Gagliardi et al (2018) studied the act of rebuilding the ecosystem of the gut following its experience of dysbiosis. The gut undergos significant fluctuations that are often accompanied by undesirable health outcomes. These fluctuations are influenced by lifestyle, stress, nutrition and antibiotics, and to rebalance the ecosystem of the gut would involve a personalised therapy that factors in all of these. Gagliardi et al (2018) noted that newer probiotic candidates have shown more promising results in counterbalancing the factors that lead to dysbiosis. There are trillions of microbes and many work with one another in the nature of gut dysbiosis; therefore, the authors discussed the need for a multi-probiotic approach. Other possible hopefuls in the tailored treatment of dysbiosis include faecal microbiota transplantation and bacterial consortium transplantation, predatory bacteria therapy, phage therapy and next generation probiotics.
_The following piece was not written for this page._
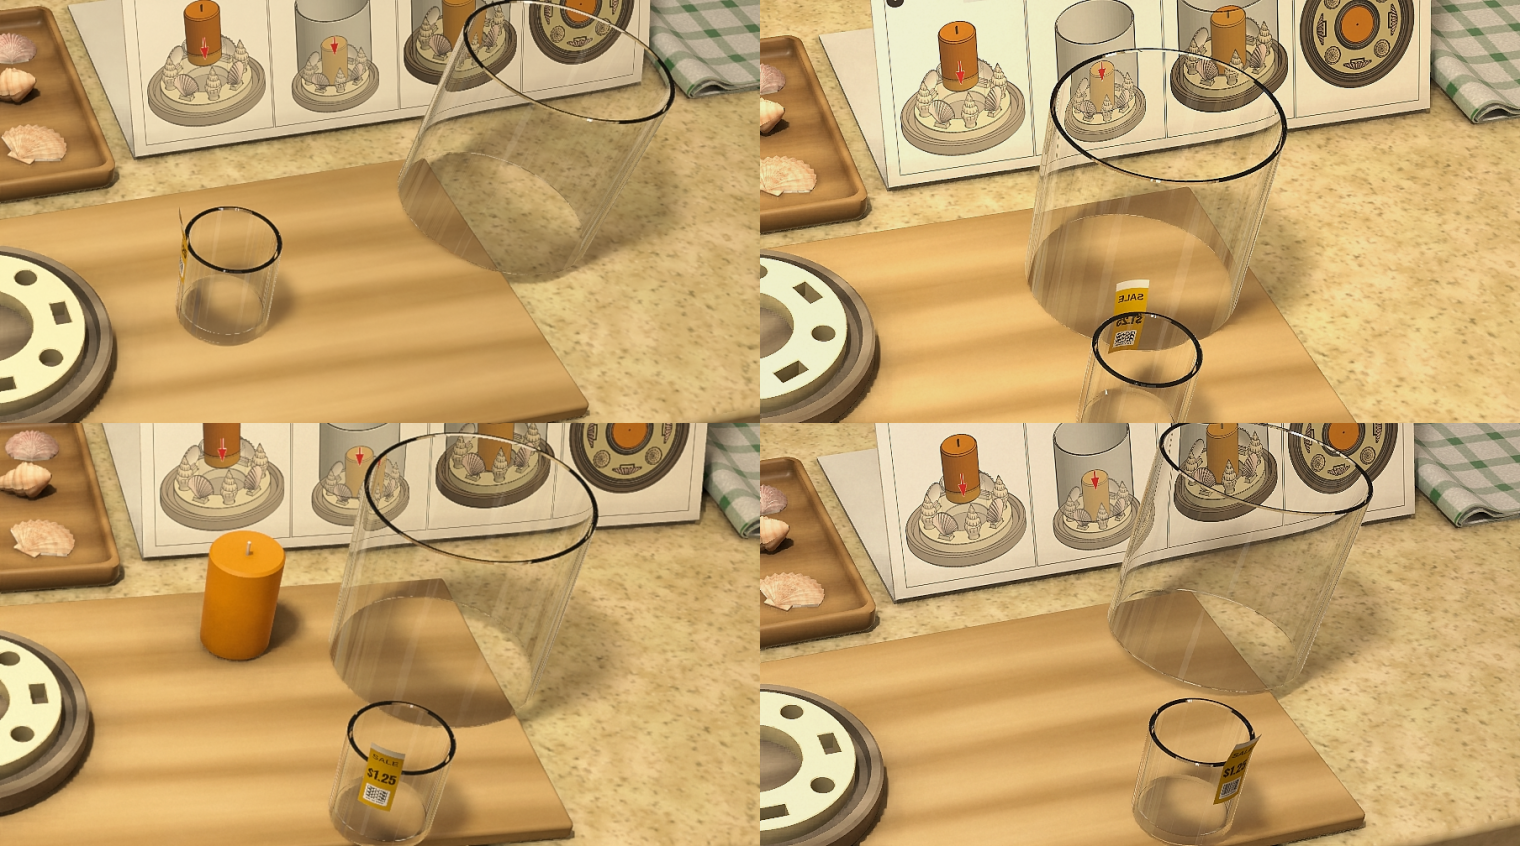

Bolte et al (2021) examined long-term dietary patterns and their association with inflammation in the gut, notably looking at pro-inflammatory and anti-inflammatory features of the microbiome itself. The team found that there were shared responses of the gut microbiota to the diet among patients with Crohn's disease, ulcerative colitis and irritable bowel syndrome. They concluded that this may be relevant to other disease contexts where inflammation, gut microbial changes and nutrition are a common thread.

The microbiome in the gut can be modulated to produce a therapeutic effect against diseases within it.
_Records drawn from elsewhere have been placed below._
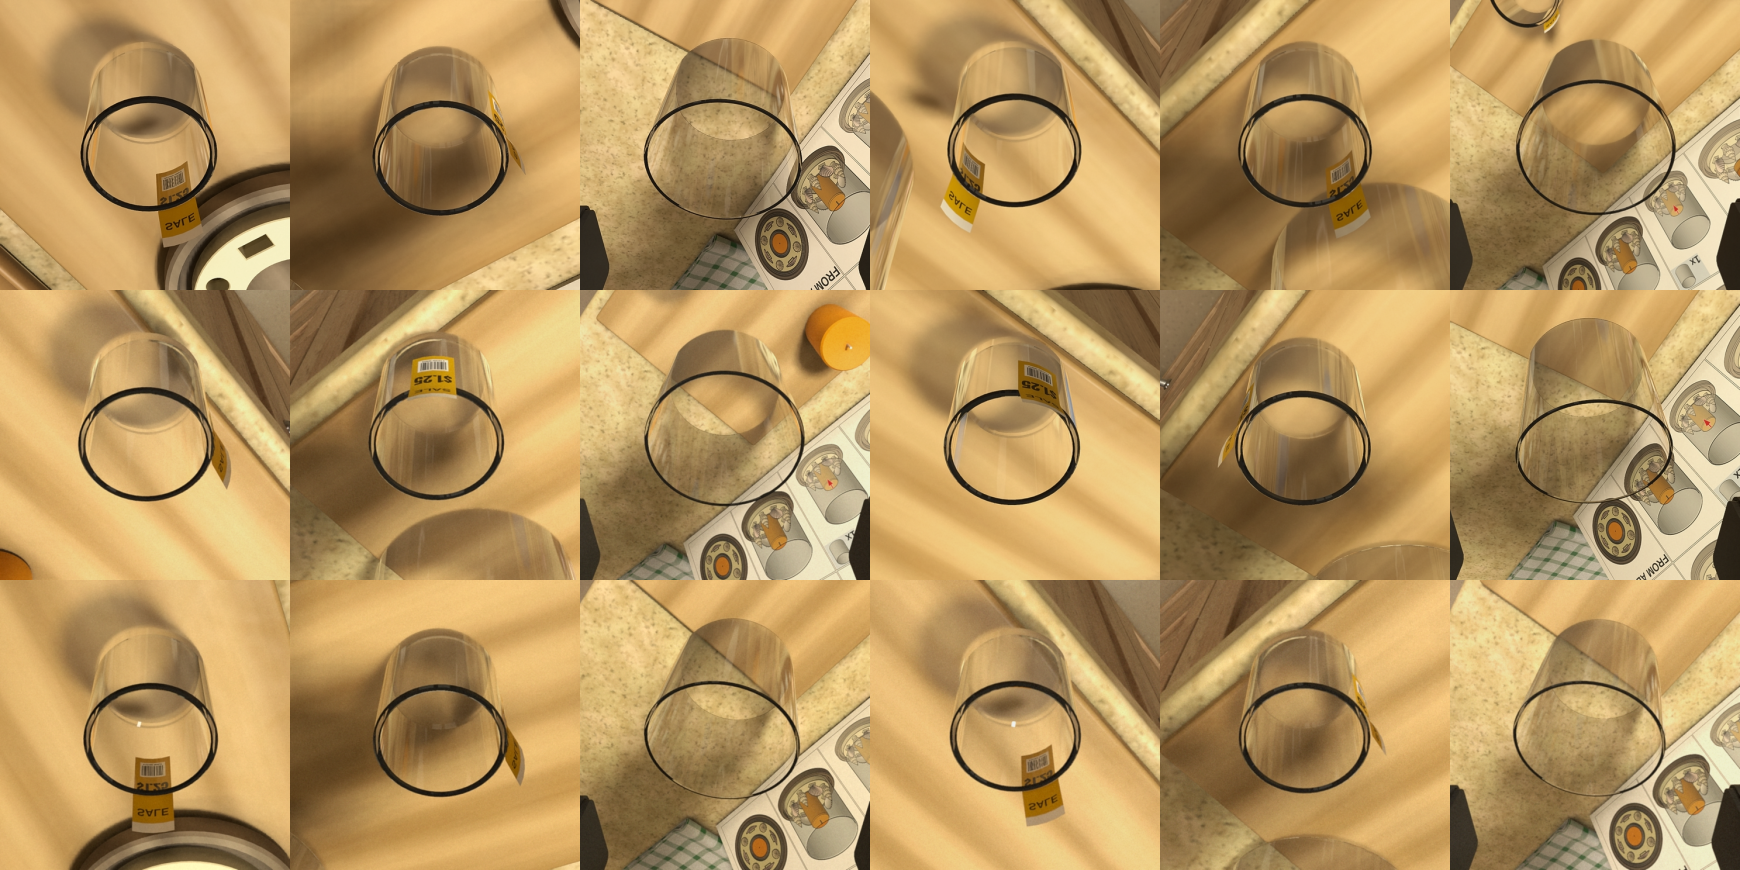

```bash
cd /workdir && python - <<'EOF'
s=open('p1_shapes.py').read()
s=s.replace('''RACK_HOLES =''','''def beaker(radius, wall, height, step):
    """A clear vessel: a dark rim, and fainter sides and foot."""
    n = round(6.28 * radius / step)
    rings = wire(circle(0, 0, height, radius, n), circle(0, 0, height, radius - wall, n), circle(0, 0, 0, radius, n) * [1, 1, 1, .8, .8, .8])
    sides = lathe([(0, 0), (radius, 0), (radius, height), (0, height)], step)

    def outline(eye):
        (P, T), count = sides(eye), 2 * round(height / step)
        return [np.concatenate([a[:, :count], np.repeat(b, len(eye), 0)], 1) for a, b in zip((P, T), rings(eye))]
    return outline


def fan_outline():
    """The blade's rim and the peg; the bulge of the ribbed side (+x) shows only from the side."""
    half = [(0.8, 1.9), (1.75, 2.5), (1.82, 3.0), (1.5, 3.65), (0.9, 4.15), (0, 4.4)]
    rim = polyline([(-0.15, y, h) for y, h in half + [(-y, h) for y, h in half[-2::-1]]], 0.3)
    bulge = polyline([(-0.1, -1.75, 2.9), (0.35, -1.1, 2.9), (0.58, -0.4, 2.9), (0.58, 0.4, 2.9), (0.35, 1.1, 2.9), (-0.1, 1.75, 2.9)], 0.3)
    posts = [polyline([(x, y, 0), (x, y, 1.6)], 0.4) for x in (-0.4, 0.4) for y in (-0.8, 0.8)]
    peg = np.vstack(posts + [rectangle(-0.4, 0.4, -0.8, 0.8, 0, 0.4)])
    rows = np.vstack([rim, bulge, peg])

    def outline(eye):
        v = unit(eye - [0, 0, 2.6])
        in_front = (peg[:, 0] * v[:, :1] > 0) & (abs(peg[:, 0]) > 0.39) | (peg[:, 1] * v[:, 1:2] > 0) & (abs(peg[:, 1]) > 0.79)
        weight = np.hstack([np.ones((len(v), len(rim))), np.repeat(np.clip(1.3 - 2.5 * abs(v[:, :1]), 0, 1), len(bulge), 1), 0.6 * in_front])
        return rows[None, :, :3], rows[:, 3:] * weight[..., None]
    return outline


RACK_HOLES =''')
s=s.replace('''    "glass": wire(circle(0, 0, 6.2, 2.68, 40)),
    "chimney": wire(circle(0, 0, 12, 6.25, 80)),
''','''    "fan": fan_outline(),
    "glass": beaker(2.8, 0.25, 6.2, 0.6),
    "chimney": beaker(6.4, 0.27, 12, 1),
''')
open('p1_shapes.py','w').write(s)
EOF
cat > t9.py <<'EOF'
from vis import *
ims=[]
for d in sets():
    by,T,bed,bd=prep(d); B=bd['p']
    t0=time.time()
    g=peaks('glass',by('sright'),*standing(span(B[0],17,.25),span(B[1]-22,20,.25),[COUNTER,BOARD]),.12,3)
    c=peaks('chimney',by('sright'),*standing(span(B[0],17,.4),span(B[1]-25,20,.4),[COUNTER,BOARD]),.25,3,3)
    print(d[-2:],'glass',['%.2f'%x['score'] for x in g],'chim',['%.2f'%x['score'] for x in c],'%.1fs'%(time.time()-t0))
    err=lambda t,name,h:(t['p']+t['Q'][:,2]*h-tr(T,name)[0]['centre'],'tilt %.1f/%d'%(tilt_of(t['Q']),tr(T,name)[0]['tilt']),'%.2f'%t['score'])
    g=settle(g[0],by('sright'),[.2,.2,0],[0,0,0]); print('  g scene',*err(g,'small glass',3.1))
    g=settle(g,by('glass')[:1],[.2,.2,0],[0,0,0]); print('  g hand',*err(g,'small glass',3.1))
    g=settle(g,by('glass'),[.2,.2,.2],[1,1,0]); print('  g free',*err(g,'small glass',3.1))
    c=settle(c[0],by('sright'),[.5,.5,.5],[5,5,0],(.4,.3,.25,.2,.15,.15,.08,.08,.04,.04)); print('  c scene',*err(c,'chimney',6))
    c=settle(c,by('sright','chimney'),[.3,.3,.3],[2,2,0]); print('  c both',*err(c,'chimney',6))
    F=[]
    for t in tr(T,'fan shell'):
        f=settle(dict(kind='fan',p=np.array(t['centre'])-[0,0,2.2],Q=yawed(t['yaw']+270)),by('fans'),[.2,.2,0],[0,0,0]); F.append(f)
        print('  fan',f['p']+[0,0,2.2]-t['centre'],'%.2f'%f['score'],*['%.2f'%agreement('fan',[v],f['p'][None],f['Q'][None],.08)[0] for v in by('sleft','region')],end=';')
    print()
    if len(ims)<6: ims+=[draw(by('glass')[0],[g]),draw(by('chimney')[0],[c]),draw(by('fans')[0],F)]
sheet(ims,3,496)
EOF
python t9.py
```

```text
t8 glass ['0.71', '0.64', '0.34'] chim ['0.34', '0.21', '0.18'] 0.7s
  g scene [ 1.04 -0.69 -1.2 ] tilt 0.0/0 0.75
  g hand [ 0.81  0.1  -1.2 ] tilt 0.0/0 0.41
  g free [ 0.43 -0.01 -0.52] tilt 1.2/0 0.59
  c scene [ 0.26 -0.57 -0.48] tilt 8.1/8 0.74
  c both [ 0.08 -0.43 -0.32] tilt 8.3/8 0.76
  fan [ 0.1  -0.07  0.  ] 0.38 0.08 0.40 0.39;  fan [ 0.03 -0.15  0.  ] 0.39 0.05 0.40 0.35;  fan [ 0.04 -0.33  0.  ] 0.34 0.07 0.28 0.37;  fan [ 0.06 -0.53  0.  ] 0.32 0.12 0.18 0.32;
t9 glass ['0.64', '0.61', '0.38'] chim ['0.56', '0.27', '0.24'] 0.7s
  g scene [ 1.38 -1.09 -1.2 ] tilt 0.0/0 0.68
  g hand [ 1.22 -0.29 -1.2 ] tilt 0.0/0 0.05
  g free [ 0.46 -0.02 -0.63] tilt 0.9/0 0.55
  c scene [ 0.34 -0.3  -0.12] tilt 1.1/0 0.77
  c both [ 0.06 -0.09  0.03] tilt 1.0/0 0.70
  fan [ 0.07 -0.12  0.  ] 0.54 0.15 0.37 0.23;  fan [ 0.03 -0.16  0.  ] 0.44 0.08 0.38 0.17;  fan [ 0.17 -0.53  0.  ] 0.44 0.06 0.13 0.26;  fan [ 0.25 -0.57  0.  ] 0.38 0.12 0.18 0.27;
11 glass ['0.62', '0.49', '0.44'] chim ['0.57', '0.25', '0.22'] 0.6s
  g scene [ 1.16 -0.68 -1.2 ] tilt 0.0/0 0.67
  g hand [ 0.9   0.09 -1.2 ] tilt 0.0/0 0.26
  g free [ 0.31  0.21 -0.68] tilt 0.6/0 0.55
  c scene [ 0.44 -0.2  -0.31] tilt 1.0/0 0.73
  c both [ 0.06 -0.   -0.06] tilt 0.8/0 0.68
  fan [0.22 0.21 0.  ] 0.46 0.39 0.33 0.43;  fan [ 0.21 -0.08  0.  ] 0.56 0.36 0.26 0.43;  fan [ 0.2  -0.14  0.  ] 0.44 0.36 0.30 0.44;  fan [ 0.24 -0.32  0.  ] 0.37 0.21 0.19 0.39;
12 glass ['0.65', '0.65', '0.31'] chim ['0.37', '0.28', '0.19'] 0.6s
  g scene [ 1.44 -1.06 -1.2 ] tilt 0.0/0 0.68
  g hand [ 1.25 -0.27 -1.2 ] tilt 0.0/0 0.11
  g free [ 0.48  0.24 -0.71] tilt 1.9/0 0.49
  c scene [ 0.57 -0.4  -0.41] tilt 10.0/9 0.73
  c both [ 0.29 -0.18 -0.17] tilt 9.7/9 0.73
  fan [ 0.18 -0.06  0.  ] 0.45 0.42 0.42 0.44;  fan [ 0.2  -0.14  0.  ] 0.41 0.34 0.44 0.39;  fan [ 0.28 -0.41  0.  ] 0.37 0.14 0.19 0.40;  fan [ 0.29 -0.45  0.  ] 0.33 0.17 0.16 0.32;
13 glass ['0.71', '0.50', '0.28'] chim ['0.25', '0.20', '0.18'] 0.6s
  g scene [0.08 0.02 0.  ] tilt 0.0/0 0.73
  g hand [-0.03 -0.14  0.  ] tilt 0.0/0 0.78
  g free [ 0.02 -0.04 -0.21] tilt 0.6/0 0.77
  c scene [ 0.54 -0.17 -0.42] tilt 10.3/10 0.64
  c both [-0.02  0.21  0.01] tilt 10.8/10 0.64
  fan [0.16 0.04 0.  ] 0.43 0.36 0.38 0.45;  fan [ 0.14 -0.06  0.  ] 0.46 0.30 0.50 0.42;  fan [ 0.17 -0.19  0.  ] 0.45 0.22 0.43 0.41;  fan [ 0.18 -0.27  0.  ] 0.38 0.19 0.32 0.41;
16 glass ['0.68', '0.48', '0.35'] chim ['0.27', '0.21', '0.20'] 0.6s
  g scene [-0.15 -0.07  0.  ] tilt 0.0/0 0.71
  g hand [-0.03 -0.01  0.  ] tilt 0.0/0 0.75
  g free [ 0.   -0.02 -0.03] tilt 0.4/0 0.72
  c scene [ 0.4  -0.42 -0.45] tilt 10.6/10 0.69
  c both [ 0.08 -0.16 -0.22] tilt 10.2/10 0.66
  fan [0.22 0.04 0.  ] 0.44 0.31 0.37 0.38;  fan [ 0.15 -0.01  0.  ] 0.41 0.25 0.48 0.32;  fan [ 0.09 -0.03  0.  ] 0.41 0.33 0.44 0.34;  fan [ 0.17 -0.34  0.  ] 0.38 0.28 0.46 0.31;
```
Bolte et al (2021) also found that people who had engaged in long-term diets rich in fruits, vegetables, legumes and nuts, who had an overall higher intake of plant foods over animal foods, with a preference for low-fat fermented dairy and fish, who avoided strong alcoholic drinks, processed high-fat meat and soft drinks, had the potential to avoid intestinal inflammation through their gut microbiome. In contrast to this, those with a diet unlike this were found in the literature to be at an increased risk of inflammatory bowel disease. Therefore, the authors concluded that gut microbiome can be modulated in order to produce therapeutic effects against inflammatory diseases of the gut. The evidence in the review by Bolte et al (2021) strongly favoured a plant-based diet.

Prebiotics

There are also a range of FDA-approved dietary supplements in use. One such supplement is HyFIBER by Nutrinovo. It is a liquid fibre supplement for bowel transit disorders. A clinician or dietitian would have to administer the product, which can be given as a liquid orally, or added to the enteral feed as prescribed. The product contains 12 g soluble fibre and has a citrusy taste. This product may help with gut motility and decrease the risk of constipation that many older patients suffer with, often a symptom of their condition or a side effect of their medication. Patients may be under nourished and benefit from this or other supplements but a dietitian's referral would be required, followed by their assessment and prescription, which would detail exactly what is required in terms of supplementing your patient's diet.

Conclusion

Overall, the gut microbiome is like an organ in itself—a virtual organ that inhabits the host and works in a bidirectional relationship between the gut and the brain. There are various hypotheses about the relevance of the gut microbiome in the pathogenesis of multiple diseases, and in the modulation of the microbiome in order to mitigate for disease. There is a strong argument about the inflammatory nature of many diseases and its link to gut microbiome dysbiosis. Fixing such a dysbiosis is now the focus of many pieces of research. Advice to patients should be on what is already known so far—it appears that a diet rich in legumes, fruit, nuts and vegetables, low in alcohol and processed foods and soft drinks, favours the better outcomes for modulation of gut dysbiosis.